Песня сирены - Карр Филиппа. Страница 53
Мое беспокойство усиливалось. На следующий день после утренних занятий я пошла прогуляться и опять меня неотвратимо повлекло к Эндерби-холлу. А когда я подошла к забору, то почувствовала желание пойти на запретную территорию и взглянуть на то место, где Бэлл нашла башмак. Я уже наловчилась легко перелезать через забор.
Утром это место казалось менее зловещим. Сквозь деревья пробивался солнечный свет, на них теперь уже почти не было листьев. Я видела двух черно-белых сорок на фоне неба и нахального маленького кролика, с важным видом расхаживавшего в нескольких шагах от меня и помахивавшего хвостиком. Я с грустью подумала о том, что многие птицы уже улетели в теплые края: улетели ласточки и мои любимые песочники.
Дубы стали бронзовыми, листья высохли и готовы были опасть.
Я пришла на место раньше, чем осознала это. Да, это здесь. Я подошла ближе. Земля выглядела так, словно здесь недавно копали. Конечно, не Бэлл же ее так разрыла.
Я опустилась на колени и коснулась земли. Вокруг было совсем тихо. Неожиданно я ощутила неодолимое желание уйти отсюда.
«Здесь что-то плохое, — думала я. — Уходи. Забудь об этом, никогда больше не приходи сюда».
Я встала и пошла прочь. Я не хотела ничего искать в этих кустах. Мне казалось, что я могла бы найти там нечто такое, что мне не хотелось бы видеть, или узнать что-нибудь такое, что усилило бы мое беспокойство.
Отец был очень сердит. Почему? И зачем Элизабет привела собаку на поводке? Почему она так нервничала, почему пыталась оправдаться, почему ей так хотелось уверить меня в том, что в ее поведении нет ничего необычного?
В тот же день после обеда Элизабет зашла нас навестить.
— Мне нужно съездить в Лондон, — заявила она. — Я пробуду там около недели.
— Мэтью едет с вами? — быстро спросила я. Мне не удалось удержаться от вопроса.
— Нет, — ответила она, — он останется здесь.
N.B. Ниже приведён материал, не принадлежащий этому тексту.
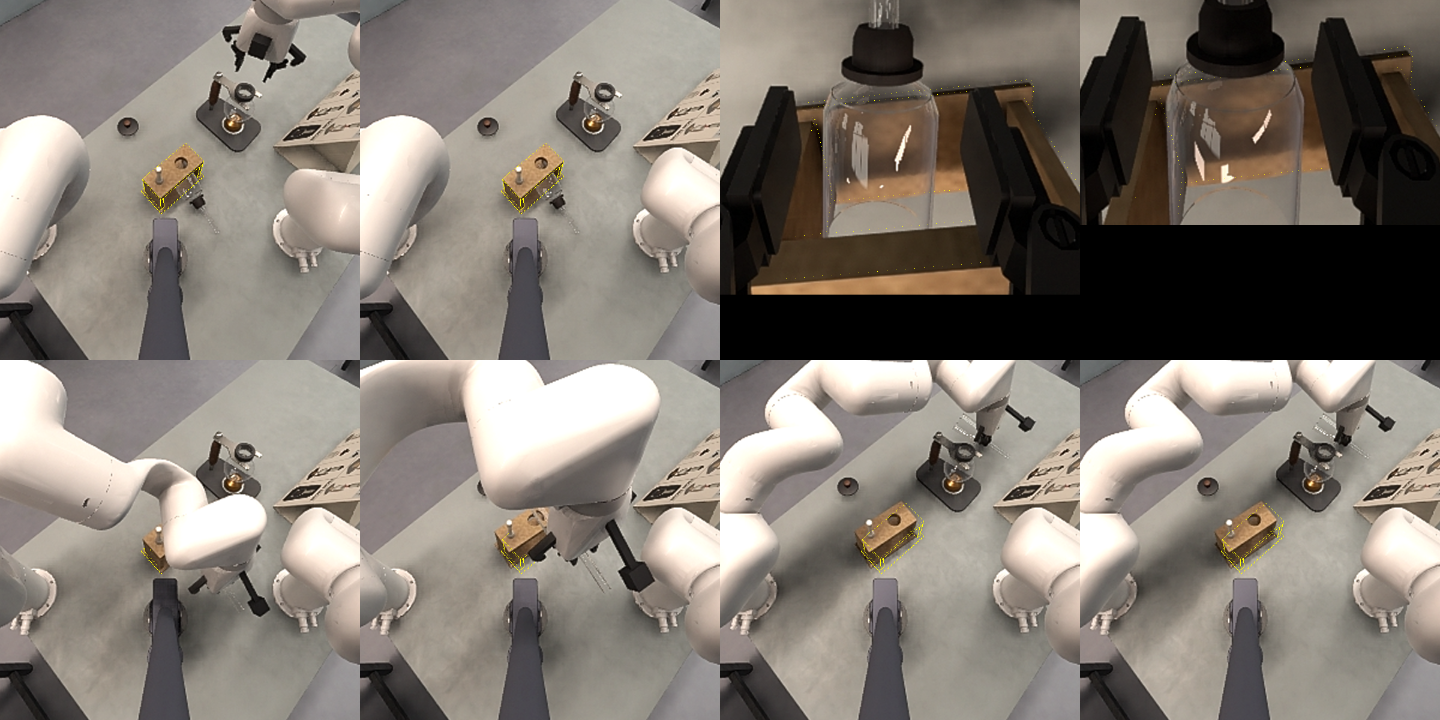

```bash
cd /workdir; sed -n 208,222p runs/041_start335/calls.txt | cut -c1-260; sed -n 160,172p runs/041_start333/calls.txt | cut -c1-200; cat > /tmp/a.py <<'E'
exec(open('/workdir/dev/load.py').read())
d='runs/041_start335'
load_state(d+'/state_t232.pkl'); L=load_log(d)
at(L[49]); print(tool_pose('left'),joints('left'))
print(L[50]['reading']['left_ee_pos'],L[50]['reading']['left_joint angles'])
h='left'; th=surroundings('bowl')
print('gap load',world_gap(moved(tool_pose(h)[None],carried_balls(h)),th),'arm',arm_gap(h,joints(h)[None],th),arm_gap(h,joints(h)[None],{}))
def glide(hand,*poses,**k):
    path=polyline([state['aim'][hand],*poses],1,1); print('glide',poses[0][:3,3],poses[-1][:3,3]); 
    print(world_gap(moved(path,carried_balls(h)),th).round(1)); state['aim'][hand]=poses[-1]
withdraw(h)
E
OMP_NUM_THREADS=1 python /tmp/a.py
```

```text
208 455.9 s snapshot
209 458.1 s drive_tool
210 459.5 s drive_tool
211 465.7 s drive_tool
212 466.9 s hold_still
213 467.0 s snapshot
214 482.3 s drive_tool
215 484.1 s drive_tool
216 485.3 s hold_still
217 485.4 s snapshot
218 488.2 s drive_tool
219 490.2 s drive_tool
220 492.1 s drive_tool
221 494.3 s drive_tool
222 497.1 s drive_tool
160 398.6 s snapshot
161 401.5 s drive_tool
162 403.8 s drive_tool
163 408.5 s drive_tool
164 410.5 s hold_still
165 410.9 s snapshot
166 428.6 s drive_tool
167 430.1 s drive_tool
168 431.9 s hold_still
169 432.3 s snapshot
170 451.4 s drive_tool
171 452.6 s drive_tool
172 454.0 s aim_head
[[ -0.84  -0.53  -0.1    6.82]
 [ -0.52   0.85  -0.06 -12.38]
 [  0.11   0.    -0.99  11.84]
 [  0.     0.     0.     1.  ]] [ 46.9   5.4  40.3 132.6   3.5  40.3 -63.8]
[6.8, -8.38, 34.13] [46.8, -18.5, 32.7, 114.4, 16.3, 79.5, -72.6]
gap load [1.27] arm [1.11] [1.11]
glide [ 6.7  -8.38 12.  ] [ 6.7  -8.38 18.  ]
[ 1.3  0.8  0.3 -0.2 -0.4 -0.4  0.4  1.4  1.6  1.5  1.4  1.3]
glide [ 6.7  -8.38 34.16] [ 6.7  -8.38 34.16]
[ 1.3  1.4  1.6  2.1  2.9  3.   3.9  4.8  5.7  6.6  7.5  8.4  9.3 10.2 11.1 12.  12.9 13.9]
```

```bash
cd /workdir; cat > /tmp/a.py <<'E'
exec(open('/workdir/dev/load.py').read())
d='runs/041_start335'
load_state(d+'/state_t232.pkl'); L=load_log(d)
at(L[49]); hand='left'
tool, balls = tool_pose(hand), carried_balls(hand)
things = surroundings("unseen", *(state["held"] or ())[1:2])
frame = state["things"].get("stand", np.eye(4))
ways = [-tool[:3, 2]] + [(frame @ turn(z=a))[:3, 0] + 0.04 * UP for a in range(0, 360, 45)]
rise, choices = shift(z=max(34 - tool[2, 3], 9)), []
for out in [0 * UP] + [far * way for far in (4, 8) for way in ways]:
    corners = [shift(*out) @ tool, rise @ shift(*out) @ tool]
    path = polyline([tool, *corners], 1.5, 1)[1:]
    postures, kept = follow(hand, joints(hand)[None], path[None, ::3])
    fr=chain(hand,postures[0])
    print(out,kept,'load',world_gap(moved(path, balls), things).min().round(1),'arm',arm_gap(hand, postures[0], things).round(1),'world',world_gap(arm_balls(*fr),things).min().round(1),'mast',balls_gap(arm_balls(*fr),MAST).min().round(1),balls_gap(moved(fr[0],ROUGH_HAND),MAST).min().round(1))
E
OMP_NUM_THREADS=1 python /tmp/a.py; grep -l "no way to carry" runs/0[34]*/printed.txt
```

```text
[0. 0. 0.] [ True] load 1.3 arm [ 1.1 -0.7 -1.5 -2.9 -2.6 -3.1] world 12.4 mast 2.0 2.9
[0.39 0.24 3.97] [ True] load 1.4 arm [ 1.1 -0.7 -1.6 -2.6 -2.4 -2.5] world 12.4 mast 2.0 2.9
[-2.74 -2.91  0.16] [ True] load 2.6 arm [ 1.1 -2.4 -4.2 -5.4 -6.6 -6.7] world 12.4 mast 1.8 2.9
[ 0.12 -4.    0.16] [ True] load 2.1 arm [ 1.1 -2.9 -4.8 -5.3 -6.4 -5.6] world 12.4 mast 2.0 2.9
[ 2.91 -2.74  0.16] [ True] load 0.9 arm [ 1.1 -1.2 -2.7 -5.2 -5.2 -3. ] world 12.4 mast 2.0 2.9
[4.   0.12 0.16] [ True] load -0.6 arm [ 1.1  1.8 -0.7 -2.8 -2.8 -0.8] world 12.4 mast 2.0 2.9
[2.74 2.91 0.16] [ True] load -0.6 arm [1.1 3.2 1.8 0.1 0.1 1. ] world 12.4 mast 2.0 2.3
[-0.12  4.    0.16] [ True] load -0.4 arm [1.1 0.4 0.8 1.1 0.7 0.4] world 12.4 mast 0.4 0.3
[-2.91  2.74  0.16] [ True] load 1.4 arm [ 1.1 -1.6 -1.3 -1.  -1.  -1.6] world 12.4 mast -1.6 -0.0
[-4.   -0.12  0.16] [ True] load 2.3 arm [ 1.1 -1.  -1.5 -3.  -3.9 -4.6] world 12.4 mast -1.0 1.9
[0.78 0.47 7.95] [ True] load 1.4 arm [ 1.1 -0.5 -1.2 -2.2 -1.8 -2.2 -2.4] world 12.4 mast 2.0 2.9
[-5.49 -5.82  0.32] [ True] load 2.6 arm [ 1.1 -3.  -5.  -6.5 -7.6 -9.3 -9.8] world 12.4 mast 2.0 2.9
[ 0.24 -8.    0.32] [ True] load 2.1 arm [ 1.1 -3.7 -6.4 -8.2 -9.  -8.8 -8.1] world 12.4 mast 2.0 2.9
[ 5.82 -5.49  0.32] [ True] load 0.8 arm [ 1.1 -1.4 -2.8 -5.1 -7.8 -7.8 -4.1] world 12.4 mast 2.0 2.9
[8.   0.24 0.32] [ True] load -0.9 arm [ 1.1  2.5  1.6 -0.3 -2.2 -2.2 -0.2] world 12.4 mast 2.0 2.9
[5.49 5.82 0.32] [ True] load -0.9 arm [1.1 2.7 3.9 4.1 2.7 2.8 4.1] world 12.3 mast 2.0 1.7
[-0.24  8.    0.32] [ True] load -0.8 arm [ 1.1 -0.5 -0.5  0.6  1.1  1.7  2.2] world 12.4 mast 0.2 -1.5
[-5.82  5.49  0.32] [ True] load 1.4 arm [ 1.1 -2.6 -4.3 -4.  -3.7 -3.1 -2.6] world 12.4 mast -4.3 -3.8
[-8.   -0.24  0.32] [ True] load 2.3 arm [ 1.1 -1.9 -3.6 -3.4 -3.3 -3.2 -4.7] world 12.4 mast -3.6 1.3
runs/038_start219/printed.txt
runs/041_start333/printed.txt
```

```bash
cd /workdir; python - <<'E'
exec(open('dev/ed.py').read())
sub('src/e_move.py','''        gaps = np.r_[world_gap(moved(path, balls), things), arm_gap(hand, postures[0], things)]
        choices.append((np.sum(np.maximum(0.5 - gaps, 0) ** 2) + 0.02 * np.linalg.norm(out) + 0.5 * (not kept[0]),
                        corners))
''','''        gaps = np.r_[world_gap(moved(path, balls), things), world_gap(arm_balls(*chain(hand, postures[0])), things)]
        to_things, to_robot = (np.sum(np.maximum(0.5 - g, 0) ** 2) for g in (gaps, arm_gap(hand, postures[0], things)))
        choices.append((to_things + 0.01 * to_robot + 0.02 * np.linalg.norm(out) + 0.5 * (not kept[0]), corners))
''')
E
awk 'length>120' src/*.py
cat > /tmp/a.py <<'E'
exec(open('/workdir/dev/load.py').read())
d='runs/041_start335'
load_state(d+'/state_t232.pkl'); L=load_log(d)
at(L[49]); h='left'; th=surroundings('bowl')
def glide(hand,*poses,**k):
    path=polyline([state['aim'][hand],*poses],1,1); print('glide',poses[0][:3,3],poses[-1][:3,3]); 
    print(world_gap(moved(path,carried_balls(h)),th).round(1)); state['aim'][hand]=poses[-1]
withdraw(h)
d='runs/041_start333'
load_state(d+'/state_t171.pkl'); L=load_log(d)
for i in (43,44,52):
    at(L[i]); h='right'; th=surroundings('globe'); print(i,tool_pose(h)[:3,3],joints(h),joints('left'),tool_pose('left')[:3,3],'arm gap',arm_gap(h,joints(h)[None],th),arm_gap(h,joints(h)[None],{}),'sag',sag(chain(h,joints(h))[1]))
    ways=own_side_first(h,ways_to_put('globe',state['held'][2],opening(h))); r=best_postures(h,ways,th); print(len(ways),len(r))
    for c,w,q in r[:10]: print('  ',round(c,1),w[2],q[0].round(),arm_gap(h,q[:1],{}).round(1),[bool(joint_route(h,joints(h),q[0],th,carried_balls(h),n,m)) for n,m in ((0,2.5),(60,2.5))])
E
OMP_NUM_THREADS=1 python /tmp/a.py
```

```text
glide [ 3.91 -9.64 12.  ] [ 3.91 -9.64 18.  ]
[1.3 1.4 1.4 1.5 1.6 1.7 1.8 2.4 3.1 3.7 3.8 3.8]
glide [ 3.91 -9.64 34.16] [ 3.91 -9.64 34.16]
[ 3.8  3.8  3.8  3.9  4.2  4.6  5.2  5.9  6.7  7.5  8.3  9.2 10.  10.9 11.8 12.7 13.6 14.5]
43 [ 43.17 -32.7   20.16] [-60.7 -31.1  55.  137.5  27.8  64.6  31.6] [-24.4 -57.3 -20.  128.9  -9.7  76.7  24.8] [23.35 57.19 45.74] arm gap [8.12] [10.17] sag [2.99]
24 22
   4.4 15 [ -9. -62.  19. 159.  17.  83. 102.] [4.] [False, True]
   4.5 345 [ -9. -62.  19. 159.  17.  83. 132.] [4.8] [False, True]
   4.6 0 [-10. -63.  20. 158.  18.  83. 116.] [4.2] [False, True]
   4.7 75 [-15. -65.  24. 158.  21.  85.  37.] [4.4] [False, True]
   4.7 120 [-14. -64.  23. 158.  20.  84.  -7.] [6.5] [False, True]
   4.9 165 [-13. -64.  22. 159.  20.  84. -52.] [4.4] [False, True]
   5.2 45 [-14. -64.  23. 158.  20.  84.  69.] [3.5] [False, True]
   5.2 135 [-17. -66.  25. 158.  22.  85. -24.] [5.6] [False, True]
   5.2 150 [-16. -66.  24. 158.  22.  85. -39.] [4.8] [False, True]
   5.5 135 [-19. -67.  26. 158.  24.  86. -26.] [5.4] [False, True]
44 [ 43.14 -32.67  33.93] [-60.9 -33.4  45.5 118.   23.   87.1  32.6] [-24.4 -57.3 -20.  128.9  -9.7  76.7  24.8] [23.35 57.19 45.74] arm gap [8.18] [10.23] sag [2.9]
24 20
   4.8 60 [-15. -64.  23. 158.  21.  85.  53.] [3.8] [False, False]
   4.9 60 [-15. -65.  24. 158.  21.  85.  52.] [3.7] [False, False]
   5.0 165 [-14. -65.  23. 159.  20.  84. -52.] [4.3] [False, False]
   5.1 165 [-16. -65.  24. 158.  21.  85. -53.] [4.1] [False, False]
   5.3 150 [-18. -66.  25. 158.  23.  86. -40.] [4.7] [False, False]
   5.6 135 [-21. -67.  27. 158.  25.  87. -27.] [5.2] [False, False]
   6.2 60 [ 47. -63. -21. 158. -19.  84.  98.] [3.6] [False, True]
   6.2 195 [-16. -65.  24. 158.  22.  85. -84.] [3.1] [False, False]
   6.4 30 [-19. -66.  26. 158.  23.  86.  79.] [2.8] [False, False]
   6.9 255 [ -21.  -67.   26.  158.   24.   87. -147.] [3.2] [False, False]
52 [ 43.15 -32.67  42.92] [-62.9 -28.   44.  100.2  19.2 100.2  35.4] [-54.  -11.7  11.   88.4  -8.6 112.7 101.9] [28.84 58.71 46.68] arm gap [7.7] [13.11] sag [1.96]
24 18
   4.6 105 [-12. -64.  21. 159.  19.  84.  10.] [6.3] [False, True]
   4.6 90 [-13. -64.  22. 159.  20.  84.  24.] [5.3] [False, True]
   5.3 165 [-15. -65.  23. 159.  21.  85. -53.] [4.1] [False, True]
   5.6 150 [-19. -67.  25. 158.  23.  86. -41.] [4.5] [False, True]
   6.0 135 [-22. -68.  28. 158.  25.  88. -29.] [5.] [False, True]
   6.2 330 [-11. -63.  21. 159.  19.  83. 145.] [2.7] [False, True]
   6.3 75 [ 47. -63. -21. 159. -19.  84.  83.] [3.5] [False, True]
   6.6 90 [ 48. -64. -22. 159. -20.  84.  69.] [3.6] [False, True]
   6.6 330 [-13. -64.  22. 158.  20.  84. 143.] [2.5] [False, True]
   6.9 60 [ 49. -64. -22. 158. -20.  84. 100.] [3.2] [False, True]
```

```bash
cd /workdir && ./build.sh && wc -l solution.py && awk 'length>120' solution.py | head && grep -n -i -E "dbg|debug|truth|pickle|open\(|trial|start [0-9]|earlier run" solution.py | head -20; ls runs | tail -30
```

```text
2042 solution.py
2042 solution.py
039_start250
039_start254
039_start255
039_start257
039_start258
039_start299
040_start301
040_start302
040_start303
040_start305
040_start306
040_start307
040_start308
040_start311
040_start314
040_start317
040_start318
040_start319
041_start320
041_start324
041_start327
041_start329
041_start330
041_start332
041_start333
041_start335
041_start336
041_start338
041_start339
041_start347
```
Конечно, скоро и ему придется уехать.
Мы опять поговорили об успехе устроенной ею вечеринки и о том, как хорошо были поставлены шарады, но я чувствовала в Элизабет какое-то напряжение. Нервы моей матери, тоже почему-то были напряжены до предела.
На следующий день Элизабет уехала.
Я часто думаю о том, почему ничто не предупреждает нас о событиях, которые рассеивают наши иллюзии или меняют нашу жизнь? Я была так счастлива после той вечеринки! Я была так уверена в том, что Мэтью меня любит! Возможно, не так сильно, как я его, но на это я и не надеялась. Карлотта так часто выражала свое мнение обо мне, что это на меня подействовало, и я стала считать себя очень заурядным, довольно скучным и не очень привлекательным существом, которое должно быть благодарно за самые малые крохи привязанности со стороны таких неотразимых личностей, как она сама.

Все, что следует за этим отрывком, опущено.